Um assunto está preocupando educadores e dando o que falar no mundo todo: o ChatGPT. Lidar com os rápidos avanços da tecnologia vem sendo um grande desafio para gestores escolares há tempos, mas no fim do ano passado esse termo com nome futurista apareceu de forma avassaladora para revolucionar ainda mais o mundo em que vivemos, como já falamos por aqui.
As escolas públicas de Nova York proibiram o uso da plataforma, mas será que a proibição é o caminho? Como o Brasil deve se posicionar?
Convidamos uma super especialista em tendências/futuro para falar sobre o assunto: Eliane El Badouy. Mas antes de ler o que ela muito tem para nos dizer, vamos resumir rapidamente o que significa essa plataforma tão polêmica, encantadora e assustadora.
O que é ChatGPT?
Em apenas cinco dias, foram conquistados 1 milhão de usuários. 100 milhões com somente dois meses de existência. Já deu para ver o poder, né?

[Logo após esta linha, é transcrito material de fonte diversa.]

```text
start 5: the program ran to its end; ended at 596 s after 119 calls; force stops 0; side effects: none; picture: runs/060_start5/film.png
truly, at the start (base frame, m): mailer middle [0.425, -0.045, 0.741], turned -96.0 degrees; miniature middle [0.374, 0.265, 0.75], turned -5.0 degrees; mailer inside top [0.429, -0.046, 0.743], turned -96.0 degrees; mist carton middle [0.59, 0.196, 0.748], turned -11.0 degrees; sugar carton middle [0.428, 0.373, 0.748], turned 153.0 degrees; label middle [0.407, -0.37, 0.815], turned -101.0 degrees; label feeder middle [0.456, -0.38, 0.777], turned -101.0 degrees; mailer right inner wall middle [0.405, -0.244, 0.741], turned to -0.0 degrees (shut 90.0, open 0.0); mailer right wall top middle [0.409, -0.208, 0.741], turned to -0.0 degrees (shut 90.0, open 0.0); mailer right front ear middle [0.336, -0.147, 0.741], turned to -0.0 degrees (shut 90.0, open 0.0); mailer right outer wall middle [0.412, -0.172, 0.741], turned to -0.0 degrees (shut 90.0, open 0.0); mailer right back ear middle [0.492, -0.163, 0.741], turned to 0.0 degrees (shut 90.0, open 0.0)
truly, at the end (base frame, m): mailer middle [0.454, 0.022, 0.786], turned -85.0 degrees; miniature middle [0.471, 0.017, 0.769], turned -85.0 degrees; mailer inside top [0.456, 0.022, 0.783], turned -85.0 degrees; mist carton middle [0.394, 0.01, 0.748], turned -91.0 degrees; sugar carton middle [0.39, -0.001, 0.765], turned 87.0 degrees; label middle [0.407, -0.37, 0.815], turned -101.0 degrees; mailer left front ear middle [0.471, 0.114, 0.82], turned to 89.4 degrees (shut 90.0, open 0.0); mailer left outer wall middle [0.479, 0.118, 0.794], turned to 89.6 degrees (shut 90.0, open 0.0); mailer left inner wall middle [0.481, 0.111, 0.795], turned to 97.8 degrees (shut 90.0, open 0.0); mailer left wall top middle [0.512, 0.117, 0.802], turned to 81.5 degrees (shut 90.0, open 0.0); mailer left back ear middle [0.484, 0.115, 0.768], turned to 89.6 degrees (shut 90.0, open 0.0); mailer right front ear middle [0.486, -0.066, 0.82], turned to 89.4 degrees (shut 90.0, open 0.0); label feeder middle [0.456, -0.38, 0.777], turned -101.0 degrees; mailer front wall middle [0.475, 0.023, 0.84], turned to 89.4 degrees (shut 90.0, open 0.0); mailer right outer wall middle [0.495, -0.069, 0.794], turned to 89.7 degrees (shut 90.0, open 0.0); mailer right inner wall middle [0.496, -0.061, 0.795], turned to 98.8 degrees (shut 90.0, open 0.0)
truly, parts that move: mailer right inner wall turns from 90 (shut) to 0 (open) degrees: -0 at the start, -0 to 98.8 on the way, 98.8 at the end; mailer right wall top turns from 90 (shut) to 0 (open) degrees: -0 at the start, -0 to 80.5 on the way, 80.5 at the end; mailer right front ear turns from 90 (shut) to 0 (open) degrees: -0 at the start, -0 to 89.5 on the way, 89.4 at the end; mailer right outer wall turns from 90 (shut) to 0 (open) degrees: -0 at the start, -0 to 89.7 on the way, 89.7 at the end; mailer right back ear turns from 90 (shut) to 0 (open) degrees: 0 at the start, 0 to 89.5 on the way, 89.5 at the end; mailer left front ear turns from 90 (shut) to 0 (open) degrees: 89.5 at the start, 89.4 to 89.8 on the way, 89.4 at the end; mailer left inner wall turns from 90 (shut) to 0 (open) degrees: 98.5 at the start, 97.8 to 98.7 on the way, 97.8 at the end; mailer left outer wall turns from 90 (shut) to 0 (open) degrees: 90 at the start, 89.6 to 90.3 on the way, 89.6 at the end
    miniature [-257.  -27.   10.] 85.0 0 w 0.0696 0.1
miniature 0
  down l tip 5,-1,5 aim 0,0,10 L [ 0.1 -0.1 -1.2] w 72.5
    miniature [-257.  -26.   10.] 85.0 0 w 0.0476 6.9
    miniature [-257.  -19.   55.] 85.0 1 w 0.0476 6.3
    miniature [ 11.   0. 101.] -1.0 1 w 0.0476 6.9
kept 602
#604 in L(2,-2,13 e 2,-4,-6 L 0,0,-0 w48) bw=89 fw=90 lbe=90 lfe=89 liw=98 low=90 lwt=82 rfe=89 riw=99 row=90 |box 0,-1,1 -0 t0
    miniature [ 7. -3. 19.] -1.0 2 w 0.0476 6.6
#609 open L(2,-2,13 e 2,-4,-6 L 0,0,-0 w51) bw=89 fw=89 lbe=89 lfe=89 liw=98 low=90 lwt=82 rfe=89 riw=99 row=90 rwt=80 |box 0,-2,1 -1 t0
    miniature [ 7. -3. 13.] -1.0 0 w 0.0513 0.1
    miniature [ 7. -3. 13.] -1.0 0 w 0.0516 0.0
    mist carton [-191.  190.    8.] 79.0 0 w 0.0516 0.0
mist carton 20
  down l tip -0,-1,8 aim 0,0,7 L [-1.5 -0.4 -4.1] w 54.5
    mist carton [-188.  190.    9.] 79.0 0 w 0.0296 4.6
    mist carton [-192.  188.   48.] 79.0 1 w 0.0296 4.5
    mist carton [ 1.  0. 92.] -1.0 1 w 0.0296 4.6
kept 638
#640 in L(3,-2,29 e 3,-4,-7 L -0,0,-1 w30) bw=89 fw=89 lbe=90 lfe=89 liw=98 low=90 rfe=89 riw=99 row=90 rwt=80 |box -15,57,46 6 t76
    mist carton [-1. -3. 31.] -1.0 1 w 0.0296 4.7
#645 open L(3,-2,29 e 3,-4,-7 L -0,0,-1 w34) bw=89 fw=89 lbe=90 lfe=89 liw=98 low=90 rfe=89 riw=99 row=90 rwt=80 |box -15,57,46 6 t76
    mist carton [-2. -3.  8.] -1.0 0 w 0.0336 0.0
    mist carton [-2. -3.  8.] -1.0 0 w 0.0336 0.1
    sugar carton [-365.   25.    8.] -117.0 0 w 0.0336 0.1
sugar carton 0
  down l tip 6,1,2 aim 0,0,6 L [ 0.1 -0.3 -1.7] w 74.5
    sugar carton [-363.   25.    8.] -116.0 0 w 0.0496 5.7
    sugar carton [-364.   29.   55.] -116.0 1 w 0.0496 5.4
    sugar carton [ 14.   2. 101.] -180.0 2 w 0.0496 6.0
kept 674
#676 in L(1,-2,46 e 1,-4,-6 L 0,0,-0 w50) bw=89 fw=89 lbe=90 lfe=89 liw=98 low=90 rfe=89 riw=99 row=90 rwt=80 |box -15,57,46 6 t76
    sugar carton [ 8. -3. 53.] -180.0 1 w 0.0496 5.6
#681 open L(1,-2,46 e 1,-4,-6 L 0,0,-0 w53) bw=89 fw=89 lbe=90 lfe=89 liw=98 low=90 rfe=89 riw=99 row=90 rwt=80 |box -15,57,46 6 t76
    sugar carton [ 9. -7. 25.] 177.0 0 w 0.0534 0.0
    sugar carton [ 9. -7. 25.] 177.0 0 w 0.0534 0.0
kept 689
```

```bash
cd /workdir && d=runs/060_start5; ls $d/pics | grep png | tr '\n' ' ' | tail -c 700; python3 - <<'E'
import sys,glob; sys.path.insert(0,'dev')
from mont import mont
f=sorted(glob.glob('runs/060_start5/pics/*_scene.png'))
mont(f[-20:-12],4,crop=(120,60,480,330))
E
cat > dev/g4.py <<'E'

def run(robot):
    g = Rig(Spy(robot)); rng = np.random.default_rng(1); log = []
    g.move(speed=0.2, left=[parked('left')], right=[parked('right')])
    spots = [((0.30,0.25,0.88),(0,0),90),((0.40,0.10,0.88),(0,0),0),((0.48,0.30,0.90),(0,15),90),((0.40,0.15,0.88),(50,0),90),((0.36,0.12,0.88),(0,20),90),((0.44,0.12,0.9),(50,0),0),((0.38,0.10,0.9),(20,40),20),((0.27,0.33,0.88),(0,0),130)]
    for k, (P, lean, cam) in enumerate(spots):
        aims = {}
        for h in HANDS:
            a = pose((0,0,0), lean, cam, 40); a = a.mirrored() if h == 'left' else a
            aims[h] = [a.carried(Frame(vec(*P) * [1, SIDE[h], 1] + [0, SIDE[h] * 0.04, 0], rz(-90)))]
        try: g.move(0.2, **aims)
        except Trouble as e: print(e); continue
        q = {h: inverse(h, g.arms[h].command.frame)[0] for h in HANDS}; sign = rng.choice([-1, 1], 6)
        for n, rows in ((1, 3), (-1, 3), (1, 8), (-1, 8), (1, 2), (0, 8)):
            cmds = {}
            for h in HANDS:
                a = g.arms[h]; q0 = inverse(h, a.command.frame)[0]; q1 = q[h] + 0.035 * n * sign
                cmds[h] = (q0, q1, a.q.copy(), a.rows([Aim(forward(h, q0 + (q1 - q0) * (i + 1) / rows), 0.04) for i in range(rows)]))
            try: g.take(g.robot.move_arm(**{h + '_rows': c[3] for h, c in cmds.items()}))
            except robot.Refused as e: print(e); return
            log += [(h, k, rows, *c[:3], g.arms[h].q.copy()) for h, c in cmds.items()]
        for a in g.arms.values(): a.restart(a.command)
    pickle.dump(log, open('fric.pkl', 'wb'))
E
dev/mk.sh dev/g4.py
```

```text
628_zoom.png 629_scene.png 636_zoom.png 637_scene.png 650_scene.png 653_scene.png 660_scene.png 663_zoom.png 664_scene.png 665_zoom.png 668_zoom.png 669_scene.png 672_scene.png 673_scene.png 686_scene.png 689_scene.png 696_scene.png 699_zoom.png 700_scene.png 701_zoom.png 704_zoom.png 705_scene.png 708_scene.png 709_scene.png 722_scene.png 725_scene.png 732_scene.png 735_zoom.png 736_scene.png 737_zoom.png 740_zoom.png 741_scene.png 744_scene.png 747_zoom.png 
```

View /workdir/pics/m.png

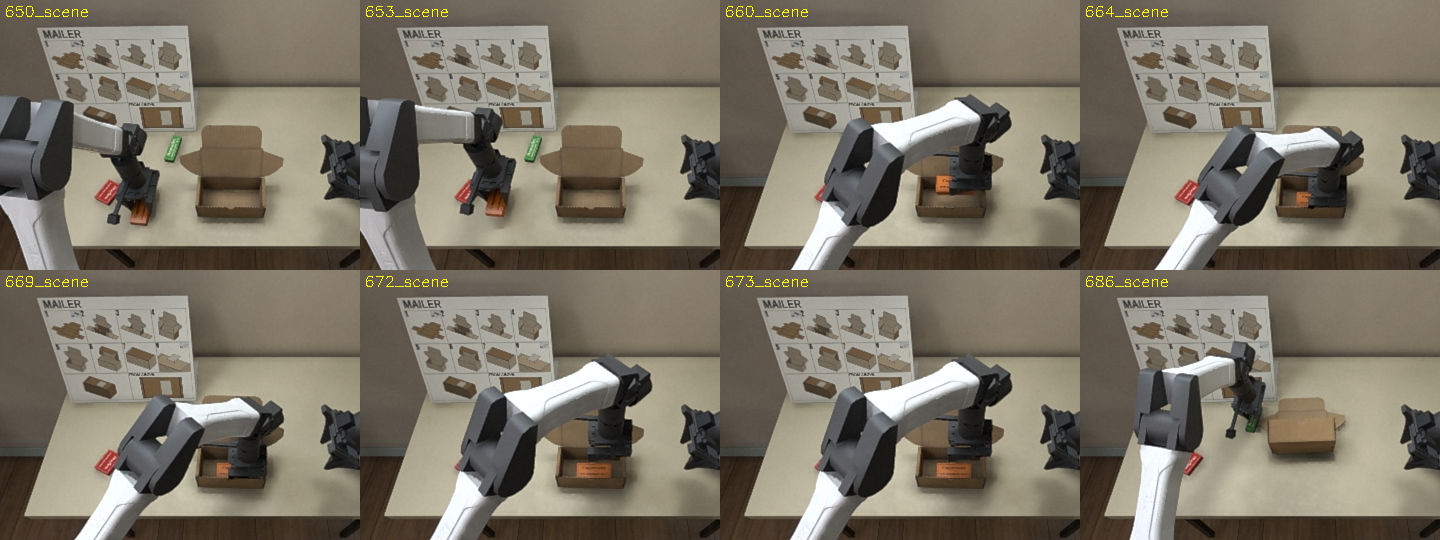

GPT é a abreviação de Generative Pre-Trained Transformer, algo como “Transformador Pré-Treinado Generativo”. Para acessar, basta encontrar o endereço virtual que é chat.openai.com e, para navegar, é preciso criar uma conta, colocar usuário, senha, algumas informações básicas e pronto!
Essa ferramenta de inteligência artificial foi desenvolvida pela empresa norte-americana OpenAI, que tem entre seus fundadores Elon Musk e foi lançada em novembro de 2022. O que ela faz? Responde perguntas de uma forma muito parecida a uma pessoa de verdade. “Ah, um novo chatbot, como aqueles que as empresas usam para atender usuários”.
Não. O chatbot tradicional se baseia em um número pré-estabelecido de respostas, tendo um script manualmente definido e programado para responder somente determinadas perguntas. Quando não consegue responder, direciona o atendimento a um atendente humano.
O ChatGPT vai muito além, pois a tecnologia é capaz de compreender o significado das frases e desenvolver conversas muito mais complexas, decodificando perguntas, sem depender de um contexto pré-definido. Podemos dizer que é uma super evolução, só que por escrito, de assistentes virtuais como Siri, da Apple, e Alexa, da Amazon, criados para conversar com pessoas como se fossem outra pessoa. Mas no ChatGPT as respostas não são pré-definidas, são dadas com base no que dizem os próprios usuários e ainda identificando o idioma da conversa.
O ChatGPT na educação
Se a prática do copy and paste (“copia e cola”) já era um “atalho” muito utilizado por alunos – e grande preocupação para professores, imagina agora ter uma plataforma que você pergunta o que quiser e ela dá a resposta de um jeito muito mais completo e difícil de ser rastreado pelos professores… A ferramenta preocupa pelo fato de estudantes poderem passar a fazer trabalhos e provas com ajuda do chat, sem desenvolver habilidades necessárias para construir ferramentas essenciais para o sucesso ao longo da vida do estudante.
A proibição em Nova York
Preocupado com o desenvolvimento do pensamento crítico e raciocínio lógico dos estudantes para resolução de problemas, o Departamento de Educação da cidade de Nova York proibiu o acesso em escolas do sistema público, da mesma forma que fez com Youtube e Facebook. O acesso, no entanto, pode ser liberado se um colégio entrar com pedido de acesso para usar a ferramenta para pesquisa e em projetos de computação. Muita polêmica!
Então vamos para nossa entrevista? Vale a pena “ouvir” essa expert quando o assunto é futuro/tendências.
Escolas Exponenciais: Proibir o uso do ChatGPT é o caminho?
Eliane El Badouy: Proibir não vai resolver. O uso mal feito é preocupante, porém esse é um assunto com o qual vamos conviver de maneira muito efetiva daqui para frente, e vai gerar cada vez mais necessidade de debate sobre adaptação por parte de todos os envolvidos, que não são apenas os alunos, mas professores e pais.
É inegável que o ChatGPT é um novo desafio de competência docente, mas, na minha opinião, medidas proibitivas representam um certo retrocesso. Saber trabalhar com Inteligência Artificial (IA) vai ser tão importante quanto conhecer o próprio conteúdo programático.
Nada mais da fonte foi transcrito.